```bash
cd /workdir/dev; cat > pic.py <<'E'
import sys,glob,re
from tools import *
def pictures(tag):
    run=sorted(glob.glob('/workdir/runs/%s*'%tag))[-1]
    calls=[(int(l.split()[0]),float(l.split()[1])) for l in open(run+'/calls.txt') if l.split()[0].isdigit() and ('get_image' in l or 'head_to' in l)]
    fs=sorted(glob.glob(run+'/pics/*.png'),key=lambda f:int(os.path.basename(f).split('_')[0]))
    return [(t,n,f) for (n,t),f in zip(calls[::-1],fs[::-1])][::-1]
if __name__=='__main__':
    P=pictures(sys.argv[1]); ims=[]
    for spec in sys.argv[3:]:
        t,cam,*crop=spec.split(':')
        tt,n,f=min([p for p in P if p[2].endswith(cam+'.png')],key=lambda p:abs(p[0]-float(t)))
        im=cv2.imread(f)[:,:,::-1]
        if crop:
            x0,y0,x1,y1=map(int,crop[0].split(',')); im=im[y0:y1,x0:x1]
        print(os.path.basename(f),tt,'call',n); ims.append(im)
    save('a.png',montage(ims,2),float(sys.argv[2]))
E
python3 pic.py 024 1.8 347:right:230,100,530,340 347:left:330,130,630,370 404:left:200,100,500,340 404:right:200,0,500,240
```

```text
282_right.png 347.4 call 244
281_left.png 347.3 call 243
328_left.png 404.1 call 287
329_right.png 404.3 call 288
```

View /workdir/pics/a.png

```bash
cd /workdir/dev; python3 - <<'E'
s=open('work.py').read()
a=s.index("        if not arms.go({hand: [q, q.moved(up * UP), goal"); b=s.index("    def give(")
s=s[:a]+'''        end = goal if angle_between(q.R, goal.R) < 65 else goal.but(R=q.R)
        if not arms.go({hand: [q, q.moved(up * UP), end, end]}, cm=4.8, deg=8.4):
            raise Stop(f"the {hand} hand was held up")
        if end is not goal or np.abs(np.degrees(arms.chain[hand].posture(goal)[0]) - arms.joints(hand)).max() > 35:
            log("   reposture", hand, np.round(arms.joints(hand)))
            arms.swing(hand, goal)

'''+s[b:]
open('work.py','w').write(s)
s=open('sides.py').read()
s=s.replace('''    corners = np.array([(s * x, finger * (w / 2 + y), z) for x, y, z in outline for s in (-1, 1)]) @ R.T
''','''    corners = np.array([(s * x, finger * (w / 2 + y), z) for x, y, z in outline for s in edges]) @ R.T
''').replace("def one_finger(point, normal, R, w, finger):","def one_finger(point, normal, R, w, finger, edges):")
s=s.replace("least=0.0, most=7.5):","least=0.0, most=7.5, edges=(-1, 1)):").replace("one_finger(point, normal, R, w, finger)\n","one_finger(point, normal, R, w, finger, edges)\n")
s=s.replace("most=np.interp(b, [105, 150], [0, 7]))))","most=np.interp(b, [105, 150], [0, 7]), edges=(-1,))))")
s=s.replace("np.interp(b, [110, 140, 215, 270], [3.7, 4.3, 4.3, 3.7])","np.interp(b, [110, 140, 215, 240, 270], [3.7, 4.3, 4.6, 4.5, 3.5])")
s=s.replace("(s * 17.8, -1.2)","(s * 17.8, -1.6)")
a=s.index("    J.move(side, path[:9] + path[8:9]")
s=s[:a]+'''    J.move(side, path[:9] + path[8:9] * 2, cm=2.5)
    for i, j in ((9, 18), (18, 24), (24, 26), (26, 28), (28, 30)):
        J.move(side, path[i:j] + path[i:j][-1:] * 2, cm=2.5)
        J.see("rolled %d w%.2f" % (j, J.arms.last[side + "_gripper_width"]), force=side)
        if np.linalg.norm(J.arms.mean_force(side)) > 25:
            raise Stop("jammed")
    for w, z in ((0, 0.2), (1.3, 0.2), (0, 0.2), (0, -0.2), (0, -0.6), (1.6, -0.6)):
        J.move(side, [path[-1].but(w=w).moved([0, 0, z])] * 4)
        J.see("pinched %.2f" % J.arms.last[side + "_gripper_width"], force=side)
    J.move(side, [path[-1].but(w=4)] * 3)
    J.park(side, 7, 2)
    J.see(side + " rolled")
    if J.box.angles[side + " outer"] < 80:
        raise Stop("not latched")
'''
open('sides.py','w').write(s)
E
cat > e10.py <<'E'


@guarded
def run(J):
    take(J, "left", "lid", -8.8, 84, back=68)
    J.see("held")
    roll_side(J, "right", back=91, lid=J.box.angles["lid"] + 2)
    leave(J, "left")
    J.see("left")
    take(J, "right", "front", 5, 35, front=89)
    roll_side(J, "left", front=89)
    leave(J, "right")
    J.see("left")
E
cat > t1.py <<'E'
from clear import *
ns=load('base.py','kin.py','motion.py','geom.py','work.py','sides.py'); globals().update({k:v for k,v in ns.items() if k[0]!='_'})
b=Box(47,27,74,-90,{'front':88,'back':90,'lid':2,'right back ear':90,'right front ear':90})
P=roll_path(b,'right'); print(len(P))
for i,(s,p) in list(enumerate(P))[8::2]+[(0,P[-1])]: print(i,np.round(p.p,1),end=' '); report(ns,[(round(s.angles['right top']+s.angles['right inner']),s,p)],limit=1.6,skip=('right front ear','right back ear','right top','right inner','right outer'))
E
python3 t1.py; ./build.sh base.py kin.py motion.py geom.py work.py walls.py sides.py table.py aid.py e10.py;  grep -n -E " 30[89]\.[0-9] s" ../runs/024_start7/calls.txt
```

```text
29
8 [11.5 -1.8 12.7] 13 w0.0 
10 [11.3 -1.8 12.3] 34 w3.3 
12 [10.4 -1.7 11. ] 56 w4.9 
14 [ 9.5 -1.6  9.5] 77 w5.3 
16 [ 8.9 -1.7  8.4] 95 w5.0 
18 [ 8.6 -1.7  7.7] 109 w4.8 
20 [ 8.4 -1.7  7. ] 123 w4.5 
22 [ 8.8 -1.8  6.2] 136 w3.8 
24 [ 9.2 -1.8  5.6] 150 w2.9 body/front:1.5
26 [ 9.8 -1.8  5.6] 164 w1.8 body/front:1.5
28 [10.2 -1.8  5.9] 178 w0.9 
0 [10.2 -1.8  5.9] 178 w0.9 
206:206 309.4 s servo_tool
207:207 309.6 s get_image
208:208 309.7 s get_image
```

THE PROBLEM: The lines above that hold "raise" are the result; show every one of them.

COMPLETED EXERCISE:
            raise Stop(f"the {hand} hand was held up")
            raise Stop("jammed")
        raise Stop("not latched")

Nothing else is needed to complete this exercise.